By the time Luke was a few months old if he was hungry I was going to feed him without feeling left out. I kept my cover in my diaper bag and used it most of the time, but he got so big and crazy it didn't always stay put. I nursed while at birthday parties, at the restaurant table, at the zoo, the mall, the park, if he was hungry I fed him without missing half the conversation.


I've also discovered having a supportive spouse is crucial. Eric could have cared less if I breastfed or formula fed, but he knew how important breastfeeding was to me so he whole heartedly supported my decision. When Claire was born and I was stressing over her weight gain he told me not to worry, that if I needed a lactation consultant we would hire one and reminded me I was the mommy and even if the doctor recommended I supplement (which she didn't) that didn't mean I had to. The one thing he wasn't fond of was nursing in public especially in the beginning. As time went on he quit fussing about nursing in public as long as I covered. To this day we still argue about the fact that he doesn't eat with something over his face so a baby shouldn't have to either. He does say other Moms nursing sans cover doesn't bother him just his own wife. Go figure.


It makes me sad to knowing I'll never nurse a baby again. I feel blessed that I enjoyed it so much and liberated in a way knowing I don't have to count my hours when I'm away from the baby. I knew Luke's time was coming to an end for a while. Getting him to nurse was a challenge for several months. Knowing he needed milk until at least 12 months I fought with him to pay attention long enough to get in a quick nursing sessions. Like Claire it wasn't the before bed time session he held on to. He dropped that about 11 months old. It was his morning "coffee" as we called it that he was reluctant to give up. I loved it. We snuggled and slowly woke up together although the older he got the later he slept and we were often interrupted by the crazy 3 year old going "I'm hungry, get up Mommy, Uke full now"! We would both laugh at her and his morning nursing sessions got shorter and shorter as each morning she woke up with greater insistence we feed her which of course distracted him. I had a feeling when our last nursing might be. One Saturday morning i knew I was going to have to leave the house to run an errand before the kids would be up. That would be our test to see if he missed it or not. However, the night before he randomly woke up which he had not done in a good 2 months and out of habit and knowing a sure fire way to get him back to sleep I offered him to nurse. He accepted and instead of going back to sleep when he was done he looked up  and gave me one of his adorable million dollar smiles. He layed there grinning and I smiled back then he sat up and gave me the biggest sloppiest kiss on my mouth. I couldn't help but giggle and kiss him back. I knew then that no matter how heartbreaking it was to me to close our nursing relationship that my sweet boy was telling me thank you and that he would always need his Mommy's snuggles. I cried as I laid him back in his crib and knew then that that would be my last time nursing him and I couldn't have asked for a more perfect way to nurse my last baby for the last time. 

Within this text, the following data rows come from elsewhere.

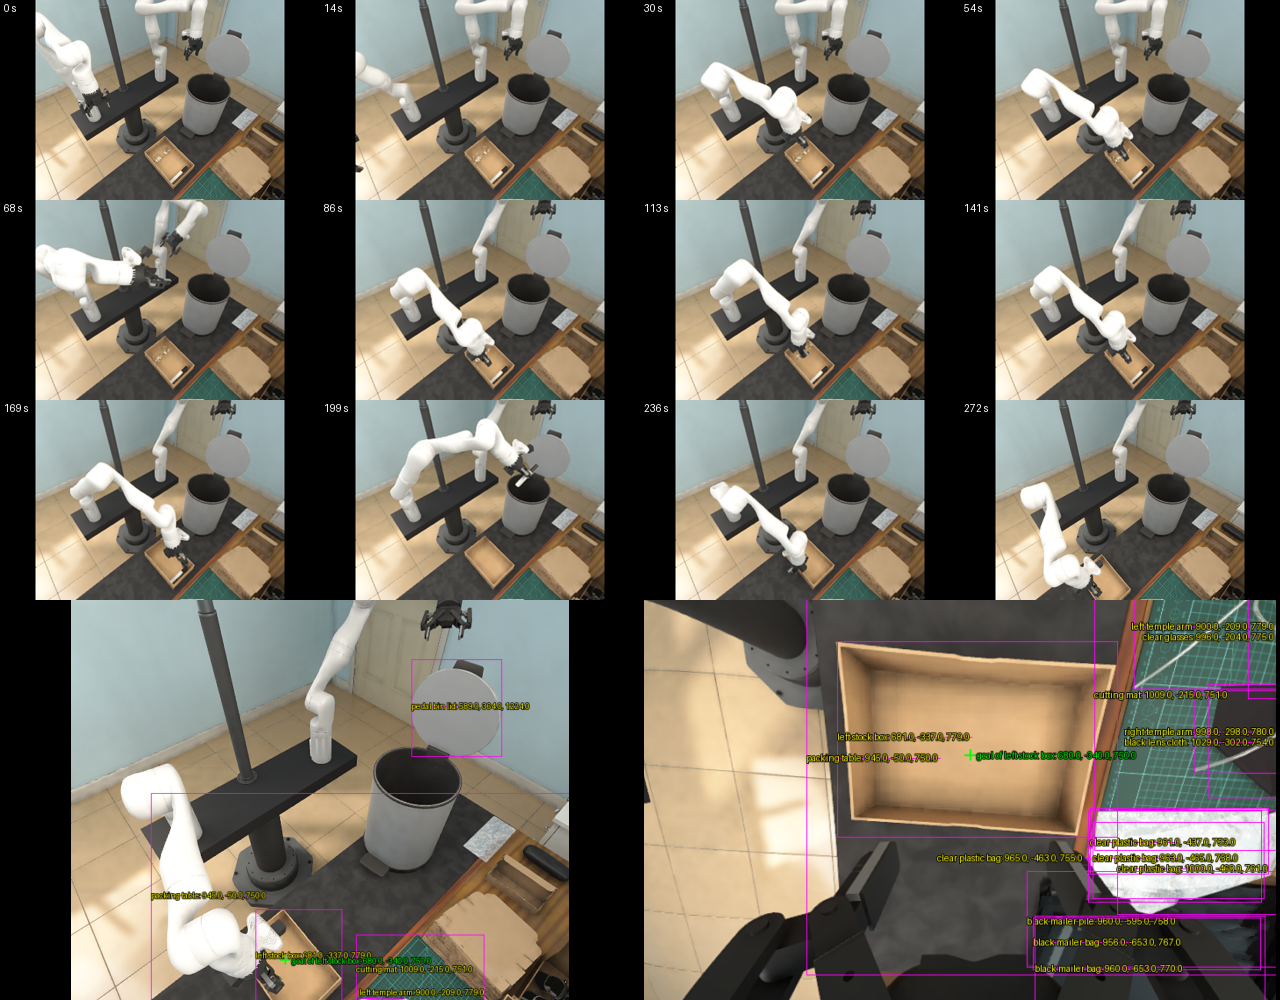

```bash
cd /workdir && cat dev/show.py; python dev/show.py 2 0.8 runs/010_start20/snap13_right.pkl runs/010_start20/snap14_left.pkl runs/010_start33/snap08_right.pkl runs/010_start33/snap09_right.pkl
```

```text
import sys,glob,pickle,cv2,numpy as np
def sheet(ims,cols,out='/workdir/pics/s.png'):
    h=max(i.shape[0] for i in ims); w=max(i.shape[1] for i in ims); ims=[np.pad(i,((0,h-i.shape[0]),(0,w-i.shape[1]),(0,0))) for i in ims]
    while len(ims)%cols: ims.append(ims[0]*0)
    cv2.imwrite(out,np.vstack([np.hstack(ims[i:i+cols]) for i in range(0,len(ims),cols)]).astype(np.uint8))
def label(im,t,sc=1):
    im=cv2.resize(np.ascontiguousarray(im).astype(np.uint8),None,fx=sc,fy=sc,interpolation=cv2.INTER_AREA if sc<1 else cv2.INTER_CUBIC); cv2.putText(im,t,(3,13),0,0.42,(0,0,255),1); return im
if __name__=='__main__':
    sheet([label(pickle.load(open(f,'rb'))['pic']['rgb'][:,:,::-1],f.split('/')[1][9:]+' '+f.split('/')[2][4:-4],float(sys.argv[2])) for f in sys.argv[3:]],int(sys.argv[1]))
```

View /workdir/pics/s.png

I truly love helping others in their nursing journeys. No matter how long or short it is. I would absolutely love to become a certified lactation consultant, but the clinical hours required are just not feasible for me to do if I want to be a stay at home mom. So I'm researching other ways to help others such as becoming a breastfeeding counselor. I don't want to do it for money, but because I'm passionate about helping others achieve what meant so much to me.